Jak potwierdzają zarówno bokser, jak i jego najbliżsi przyjaciele i menedżer, powodem jego niedawnej próby samobójczej były kłopoty małżeńskie. Żona Włodarczyka nie chciała już dłużej znosić jego humorów, pociągu do alkoholu, zdrad i awantur. Wyjechała z synem na urlop do Hiszpanii. Bokser pojechał za nimi, zdemolował im pokój hotelowy, wrócił do domu i przedawkował antydepresanty.
Życie uratował mu telefon do szwagra, którego poprosił o pomoc. Po opuszczeniu szpitala, Włodarczyk zaczął udzielać wywiadów i zapewniał, że jest gotowy na zmiany w swoim życiu. Wygląda na to, że żona mu uwierzyła, bo kilka dni temu widziano ich razem w centrum handlowym. Jak relacjonuje Fakt, czule objęci przechadzali się po alejkach. Diablo w pewnej chwili zboczył ze szlaku do sklepu jubilerskiego, w którym zatrzymał się na dłużej. Potem zjedli sushi i poszli do kina.

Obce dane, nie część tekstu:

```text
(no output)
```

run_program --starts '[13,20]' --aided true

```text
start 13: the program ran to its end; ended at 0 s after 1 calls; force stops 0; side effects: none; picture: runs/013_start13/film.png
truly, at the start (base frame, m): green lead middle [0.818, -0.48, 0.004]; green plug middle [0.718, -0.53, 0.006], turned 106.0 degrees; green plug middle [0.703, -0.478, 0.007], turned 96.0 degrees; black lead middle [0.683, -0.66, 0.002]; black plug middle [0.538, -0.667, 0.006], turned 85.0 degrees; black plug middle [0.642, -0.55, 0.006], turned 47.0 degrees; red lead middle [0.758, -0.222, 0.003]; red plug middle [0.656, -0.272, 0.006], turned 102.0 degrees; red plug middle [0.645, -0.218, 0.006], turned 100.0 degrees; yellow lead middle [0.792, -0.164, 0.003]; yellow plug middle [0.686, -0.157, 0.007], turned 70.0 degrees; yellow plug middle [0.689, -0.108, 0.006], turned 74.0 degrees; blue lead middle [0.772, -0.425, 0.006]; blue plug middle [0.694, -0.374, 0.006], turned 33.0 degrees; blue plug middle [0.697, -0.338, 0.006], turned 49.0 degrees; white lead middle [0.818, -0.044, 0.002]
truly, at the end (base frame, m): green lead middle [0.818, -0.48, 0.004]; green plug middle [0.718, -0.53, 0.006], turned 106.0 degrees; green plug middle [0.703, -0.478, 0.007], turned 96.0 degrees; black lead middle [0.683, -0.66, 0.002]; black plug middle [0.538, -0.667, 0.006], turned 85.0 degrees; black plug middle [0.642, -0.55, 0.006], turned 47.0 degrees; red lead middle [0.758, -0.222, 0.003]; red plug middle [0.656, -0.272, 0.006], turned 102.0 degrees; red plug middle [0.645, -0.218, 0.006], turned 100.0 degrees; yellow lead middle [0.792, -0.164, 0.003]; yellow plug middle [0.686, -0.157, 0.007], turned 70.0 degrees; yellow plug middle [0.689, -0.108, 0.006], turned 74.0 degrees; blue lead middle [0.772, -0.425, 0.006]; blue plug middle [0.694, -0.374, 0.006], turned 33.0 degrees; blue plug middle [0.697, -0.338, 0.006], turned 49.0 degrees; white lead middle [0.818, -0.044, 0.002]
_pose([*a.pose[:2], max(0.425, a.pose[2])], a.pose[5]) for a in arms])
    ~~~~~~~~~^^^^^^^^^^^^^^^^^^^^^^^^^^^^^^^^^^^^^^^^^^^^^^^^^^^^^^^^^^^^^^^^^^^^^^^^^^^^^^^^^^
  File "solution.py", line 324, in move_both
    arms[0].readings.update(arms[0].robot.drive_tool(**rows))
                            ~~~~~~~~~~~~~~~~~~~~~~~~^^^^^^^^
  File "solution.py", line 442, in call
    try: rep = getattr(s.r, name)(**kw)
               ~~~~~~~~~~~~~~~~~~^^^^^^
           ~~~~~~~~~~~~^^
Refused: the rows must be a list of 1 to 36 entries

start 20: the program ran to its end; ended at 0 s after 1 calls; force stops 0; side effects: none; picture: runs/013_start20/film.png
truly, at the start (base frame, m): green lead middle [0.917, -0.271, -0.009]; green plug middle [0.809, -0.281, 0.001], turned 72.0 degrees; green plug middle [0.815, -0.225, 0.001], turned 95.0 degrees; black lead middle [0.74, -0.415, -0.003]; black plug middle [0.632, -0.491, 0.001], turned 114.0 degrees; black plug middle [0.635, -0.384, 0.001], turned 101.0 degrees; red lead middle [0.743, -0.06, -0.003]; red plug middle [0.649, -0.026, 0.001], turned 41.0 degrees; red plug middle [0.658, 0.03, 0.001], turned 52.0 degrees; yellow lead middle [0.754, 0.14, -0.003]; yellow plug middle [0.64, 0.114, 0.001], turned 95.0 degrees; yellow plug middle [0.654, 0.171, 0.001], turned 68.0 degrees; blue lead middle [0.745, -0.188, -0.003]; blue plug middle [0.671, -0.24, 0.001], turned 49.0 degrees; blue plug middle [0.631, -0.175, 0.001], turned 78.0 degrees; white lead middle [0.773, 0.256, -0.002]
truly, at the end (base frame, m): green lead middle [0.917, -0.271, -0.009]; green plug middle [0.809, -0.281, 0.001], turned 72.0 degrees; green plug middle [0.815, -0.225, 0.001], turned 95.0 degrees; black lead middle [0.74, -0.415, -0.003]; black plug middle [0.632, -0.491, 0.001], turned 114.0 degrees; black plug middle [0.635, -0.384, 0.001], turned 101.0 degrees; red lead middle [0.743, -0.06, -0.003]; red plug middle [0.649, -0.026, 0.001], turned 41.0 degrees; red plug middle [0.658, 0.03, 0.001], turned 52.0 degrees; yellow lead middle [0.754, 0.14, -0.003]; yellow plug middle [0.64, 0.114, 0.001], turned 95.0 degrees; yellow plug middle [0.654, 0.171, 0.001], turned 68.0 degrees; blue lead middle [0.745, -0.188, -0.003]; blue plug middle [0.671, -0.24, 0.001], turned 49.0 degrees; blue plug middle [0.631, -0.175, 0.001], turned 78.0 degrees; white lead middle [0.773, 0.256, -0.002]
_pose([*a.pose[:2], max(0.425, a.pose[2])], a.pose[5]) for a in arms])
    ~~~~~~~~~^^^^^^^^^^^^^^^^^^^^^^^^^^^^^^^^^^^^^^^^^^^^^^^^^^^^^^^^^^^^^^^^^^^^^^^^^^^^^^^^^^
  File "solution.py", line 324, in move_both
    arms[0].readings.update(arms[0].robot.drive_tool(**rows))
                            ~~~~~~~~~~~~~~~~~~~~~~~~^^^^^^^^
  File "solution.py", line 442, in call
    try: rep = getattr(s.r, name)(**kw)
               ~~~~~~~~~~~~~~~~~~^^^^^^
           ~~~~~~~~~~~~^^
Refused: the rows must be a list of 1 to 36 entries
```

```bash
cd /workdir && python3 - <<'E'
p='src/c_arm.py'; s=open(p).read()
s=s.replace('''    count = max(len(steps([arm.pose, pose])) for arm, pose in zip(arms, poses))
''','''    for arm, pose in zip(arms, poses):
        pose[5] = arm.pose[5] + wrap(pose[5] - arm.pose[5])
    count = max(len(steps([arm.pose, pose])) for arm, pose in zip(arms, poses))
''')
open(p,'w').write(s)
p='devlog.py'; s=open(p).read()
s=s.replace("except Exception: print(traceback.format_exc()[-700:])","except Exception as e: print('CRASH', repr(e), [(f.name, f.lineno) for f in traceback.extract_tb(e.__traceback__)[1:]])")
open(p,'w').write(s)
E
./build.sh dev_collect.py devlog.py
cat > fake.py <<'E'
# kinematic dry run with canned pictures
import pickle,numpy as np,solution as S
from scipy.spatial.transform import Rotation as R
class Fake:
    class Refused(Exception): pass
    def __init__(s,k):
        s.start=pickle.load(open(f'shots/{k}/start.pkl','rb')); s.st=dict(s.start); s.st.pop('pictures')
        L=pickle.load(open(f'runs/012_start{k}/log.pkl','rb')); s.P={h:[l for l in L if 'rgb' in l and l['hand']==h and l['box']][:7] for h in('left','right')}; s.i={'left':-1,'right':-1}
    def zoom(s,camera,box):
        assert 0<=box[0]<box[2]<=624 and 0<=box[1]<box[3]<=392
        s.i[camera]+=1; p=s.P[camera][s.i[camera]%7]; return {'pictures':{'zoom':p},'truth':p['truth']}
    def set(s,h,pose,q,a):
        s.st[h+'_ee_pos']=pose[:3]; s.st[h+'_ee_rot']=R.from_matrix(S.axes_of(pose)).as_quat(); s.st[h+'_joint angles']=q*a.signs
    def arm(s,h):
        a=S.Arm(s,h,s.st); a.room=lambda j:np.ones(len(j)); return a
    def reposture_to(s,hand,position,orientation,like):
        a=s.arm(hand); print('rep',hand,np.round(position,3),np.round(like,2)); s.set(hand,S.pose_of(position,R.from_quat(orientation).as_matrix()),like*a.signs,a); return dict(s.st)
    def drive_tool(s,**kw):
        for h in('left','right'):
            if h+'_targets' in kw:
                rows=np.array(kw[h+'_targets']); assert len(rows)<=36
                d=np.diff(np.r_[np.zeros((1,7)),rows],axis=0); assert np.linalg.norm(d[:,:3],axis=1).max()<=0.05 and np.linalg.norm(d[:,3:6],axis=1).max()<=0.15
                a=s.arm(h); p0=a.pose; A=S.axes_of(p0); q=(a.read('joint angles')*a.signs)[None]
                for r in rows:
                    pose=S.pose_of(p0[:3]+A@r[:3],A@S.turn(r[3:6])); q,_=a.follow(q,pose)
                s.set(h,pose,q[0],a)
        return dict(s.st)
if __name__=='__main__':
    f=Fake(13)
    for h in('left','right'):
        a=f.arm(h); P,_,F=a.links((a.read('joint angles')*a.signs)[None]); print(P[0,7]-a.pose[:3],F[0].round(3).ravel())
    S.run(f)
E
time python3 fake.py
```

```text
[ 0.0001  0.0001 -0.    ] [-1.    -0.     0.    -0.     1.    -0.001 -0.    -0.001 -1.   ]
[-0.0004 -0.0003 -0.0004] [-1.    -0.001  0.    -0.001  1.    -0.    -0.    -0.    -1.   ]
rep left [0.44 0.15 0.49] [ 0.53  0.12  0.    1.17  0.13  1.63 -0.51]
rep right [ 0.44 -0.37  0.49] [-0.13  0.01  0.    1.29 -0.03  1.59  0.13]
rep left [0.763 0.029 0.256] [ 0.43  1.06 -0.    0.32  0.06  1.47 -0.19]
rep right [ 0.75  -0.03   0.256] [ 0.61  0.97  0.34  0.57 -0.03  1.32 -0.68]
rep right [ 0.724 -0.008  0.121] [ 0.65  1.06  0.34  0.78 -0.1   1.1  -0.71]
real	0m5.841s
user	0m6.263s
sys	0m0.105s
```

Całym sercem jestem z Gosią, a ona ze mną - zapewniał niedawno Włodarczyk w wywiadzie dla Gali. Kocham ją za to, że nigdy nikogo nie udawała. Gdyby nie ona, już dawno bym się poddał.
Cóż, zapewne zrobi wiele, by pomóc mu po raz kolejny. Tylko czy po raz kolejny się nie zawiedzie?